Scheme files have their own page, see below.
3. Scheme files
Main page: Camino scheme files
Scheme files are text files containing details of the MRI acquisition. Most users will only need to specify gradient directions and b-values. More detailed formats are available for advanced users.
4. Tests
Main page: Camino tests
There are two levels of testing, unit tests for individual classes and methods inside the code, and application tests that are calls to the Camino commands. All of these tests live in the camino/test
directory.
Unit tests
The unit tests are written in the JUnit test framework. They are not compiled by default, compile them using the makefile in camino/test
. Then execute
./runTest.sh
You can test particular packages by specifying the package name as an option, eg
./runTest.sh -numerics
Application tests
The application tests are in the file camino/test/ScriptTest
. It basically runs various Camino commands and outputs results as text to stdout, or diffs against a known result. This makes it easy to write tests but makes the results machine dependent. The main purpose of these tests is for regression testing - making sure that new features don't alter existing results unexpectedly.

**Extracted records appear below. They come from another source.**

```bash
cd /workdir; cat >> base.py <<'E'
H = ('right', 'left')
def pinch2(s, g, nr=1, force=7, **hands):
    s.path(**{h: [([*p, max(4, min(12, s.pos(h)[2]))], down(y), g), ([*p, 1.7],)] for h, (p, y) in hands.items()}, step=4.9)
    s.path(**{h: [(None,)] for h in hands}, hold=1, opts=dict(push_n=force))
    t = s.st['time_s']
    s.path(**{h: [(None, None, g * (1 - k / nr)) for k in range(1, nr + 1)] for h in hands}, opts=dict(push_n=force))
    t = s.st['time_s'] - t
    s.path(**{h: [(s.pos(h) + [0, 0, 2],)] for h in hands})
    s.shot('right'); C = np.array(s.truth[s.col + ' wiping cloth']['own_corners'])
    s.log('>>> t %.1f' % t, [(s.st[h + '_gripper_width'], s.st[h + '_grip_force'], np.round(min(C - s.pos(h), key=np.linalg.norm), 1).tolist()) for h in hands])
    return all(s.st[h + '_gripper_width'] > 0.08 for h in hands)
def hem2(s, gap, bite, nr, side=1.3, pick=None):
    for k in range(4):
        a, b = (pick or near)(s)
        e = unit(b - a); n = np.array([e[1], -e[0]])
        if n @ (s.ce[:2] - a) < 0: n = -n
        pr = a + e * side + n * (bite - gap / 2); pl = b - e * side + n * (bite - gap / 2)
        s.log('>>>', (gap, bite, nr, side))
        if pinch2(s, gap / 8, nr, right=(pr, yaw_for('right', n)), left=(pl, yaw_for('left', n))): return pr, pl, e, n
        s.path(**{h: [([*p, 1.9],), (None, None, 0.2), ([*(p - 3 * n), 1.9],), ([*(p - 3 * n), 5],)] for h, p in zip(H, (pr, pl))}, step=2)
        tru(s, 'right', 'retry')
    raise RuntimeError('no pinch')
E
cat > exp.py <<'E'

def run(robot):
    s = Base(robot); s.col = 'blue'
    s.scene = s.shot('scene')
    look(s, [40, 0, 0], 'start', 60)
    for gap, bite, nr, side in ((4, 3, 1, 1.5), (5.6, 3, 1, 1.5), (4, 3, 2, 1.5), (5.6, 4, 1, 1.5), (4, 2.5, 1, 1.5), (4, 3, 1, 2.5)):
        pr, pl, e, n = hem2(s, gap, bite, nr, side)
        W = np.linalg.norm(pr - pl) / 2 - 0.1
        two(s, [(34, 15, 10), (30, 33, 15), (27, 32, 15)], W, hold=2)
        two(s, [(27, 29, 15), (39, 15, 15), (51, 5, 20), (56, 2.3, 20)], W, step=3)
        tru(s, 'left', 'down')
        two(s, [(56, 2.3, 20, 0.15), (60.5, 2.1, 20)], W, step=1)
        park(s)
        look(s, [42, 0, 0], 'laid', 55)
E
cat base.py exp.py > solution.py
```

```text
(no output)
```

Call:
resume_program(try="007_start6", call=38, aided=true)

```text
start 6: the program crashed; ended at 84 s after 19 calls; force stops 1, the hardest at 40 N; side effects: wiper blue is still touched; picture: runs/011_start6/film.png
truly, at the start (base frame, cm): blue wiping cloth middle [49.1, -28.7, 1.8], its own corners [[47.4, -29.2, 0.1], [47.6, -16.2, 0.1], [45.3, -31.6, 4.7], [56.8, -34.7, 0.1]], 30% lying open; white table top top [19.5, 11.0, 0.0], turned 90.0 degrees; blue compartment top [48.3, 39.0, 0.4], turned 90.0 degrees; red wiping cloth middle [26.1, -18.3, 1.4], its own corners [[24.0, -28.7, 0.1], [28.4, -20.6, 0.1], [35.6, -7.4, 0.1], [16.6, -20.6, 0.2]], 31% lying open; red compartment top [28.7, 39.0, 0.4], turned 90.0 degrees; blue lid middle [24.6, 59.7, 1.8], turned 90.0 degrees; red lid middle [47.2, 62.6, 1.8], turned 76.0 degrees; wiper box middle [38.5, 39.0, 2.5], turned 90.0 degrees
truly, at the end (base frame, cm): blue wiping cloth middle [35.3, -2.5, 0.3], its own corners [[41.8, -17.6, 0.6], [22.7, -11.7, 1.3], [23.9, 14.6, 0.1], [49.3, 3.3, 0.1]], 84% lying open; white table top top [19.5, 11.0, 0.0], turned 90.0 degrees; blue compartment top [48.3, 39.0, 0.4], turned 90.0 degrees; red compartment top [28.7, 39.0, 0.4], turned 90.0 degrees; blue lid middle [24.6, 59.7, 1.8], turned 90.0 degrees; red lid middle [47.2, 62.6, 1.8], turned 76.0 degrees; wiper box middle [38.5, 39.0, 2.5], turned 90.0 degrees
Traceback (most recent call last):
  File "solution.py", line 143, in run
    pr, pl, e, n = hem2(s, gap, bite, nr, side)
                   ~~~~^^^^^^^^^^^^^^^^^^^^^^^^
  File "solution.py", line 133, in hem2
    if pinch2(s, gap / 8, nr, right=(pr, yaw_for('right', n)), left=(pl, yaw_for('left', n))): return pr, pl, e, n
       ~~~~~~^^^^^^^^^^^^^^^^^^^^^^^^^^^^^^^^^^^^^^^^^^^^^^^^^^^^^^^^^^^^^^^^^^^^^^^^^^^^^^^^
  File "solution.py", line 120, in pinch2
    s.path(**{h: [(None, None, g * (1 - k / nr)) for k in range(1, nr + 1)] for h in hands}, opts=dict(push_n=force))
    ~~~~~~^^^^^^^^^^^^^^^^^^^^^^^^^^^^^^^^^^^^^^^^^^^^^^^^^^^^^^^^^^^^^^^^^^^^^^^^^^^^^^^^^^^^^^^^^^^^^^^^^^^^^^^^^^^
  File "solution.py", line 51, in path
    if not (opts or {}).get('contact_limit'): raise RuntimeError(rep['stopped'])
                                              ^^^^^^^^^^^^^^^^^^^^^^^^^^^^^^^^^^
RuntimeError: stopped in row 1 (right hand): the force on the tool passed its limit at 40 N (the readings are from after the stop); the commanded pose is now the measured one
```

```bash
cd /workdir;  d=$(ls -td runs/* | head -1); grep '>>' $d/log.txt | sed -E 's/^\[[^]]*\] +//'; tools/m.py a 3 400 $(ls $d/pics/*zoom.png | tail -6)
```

Because of the machine dependence of the results, it's necessary to generate results on a clean copy of the code before making local modifications. To do this, cd to camino/ and run
test/ScriptTest > ScriptTest.out.mymachine
Then make your changes and run test/ScriptTest
again, capturing stdout to a new file as above. Then diff the output from your modified code against ScriptTest.out.mymachine
.
5. Camino development guidelines
Main page: Camino code organization
The Camino code is written in Java, and organized into packages by theme. The user-accessible executables (mostly bash shell scripts) live in the camino/bin/ directory. Please see the main page for details on how to organize code and documentation. See the test page for testing information.